Industry was hardly silent.  The tax-writing Committees of Congress heard from industry before deciding on tax laws.  Tax on Intoxicating Liquor, Hearings Before the Committee on Ways and Means, House of Representatives and the Committee on Finance, United States Senate, 73d Congress, Interim, 1st and 2d Sessions 124 (Dec. 11-14, 1933).  There were beer hearings before that.

Part of the difference, I think, is that the some of the Drys, including extremely wealthy people like Rockefeller and Pierre DuPont (who went on to become the one-man Liquor Commission in Delaware), saw that the battle was being lost.  They realized that they could not get the answer they wanted on Whether (to legalize).  So instead of Just Saying No, fruitlessly, to the “Whether” question, they seemed to figure they could do some good by working on the answer to “How.”  So they helped shape the industry structure.

Part of their motivation was temperance; part of it was a desire for revenue (with the hope of reducing the income tax, a hope that proved futile when FDR started spending).  Part of it was an opinion developed from recent history that the profit motive was a threat to the community and needed to be eliminated or restricted.

I see no parallel efforts today.  Wealthy folks who are interested in marijuana seem to be in two categories: do-gooders who want to legalize (analogous to Wets), and businesspeople who want to make money from marijuana.  I don’t see anyone analogous to Rockefeller and DuPont, Drys who were far-sighted enough to see that Prohibition would not last – and hoping to make the best of reality.  Patrick Kennedy and company are Just Saying No still.

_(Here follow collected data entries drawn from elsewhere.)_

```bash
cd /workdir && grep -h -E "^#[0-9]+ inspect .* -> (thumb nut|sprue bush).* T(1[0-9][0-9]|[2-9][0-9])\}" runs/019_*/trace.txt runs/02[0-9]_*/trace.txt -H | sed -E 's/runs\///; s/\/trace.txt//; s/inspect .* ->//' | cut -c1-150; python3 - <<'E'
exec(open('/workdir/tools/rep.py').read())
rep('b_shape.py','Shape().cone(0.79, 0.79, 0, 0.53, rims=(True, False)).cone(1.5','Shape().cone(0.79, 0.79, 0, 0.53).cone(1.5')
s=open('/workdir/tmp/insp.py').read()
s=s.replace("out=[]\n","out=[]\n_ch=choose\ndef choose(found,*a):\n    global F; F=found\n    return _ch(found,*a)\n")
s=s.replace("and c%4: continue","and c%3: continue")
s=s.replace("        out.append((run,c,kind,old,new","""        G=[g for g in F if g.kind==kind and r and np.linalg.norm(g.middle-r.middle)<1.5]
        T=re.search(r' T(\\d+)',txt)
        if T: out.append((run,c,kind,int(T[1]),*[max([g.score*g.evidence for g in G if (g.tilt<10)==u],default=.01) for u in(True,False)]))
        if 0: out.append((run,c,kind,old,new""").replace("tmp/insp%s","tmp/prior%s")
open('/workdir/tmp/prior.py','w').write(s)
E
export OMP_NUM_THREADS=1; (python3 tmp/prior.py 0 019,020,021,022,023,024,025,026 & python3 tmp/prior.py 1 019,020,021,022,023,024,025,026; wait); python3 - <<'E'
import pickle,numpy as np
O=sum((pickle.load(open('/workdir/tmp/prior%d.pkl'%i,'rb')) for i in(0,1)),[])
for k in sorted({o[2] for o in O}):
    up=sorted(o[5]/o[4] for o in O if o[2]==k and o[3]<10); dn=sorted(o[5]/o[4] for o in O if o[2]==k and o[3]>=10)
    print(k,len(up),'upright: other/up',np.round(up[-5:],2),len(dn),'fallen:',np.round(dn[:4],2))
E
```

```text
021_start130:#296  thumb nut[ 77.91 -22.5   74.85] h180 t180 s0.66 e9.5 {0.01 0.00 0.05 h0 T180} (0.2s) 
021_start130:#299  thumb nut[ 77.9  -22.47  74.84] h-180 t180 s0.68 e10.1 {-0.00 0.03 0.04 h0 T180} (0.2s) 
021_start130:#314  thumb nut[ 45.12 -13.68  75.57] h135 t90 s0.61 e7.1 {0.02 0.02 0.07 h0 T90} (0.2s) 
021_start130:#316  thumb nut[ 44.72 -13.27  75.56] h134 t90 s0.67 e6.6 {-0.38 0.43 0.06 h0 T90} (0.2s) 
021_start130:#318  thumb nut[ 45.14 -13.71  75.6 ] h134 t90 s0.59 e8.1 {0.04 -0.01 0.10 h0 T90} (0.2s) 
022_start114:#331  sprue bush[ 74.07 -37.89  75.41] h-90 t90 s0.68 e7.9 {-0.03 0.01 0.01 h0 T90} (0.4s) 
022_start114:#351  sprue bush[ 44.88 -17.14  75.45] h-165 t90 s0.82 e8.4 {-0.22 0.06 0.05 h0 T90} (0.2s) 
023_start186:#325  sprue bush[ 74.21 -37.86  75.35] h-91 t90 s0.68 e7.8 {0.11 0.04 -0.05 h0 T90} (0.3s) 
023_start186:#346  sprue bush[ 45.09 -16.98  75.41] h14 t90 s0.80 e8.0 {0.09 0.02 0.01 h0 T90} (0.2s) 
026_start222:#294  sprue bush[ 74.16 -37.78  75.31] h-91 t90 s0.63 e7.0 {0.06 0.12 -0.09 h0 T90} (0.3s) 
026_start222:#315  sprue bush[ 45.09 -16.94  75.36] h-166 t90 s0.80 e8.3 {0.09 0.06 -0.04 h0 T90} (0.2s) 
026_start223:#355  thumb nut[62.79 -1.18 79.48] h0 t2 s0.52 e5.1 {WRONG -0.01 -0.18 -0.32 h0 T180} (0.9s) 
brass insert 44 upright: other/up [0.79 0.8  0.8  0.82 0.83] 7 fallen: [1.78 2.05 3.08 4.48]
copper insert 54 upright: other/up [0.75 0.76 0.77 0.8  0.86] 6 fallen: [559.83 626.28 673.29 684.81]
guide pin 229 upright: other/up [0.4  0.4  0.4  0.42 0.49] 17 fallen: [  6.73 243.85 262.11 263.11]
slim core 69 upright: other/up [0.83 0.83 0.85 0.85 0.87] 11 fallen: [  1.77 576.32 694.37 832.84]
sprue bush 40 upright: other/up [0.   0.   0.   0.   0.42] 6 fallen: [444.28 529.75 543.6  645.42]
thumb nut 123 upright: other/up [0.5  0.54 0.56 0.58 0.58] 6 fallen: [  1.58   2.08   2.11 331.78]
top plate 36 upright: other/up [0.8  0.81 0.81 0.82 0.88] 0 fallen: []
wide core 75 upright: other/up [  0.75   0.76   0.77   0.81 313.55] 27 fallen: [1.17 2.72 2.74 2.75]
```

Meanwhile I wonder if the answer to the question whether alcohol and marijuana are complements or substitutes is  . . . complements.  That guess is based on Big Alcohol (which probably knows the answer) staying on the sidelines and not spending to defeat marijuana legalization, despite the “Safer than alcohol” barbs being thrown.

Another distinction is that with alcohol in 1933, the federal government went first, and the field opened suddenly and unambiguously for the states.  The Roosevelt Administration was keenly interested in alcohol revenue to fund the New Deal. Now, with marijuana, the states are stepping up one by one, and the federal government is sitting on its hands – and happily collecting the lucky-but-helpful 280E tax.  I don’t know that that distinction makes a difference in the question of regulatory capture, but suspect it may.

This is all anecdotal and impressionistic. Lots to think about here.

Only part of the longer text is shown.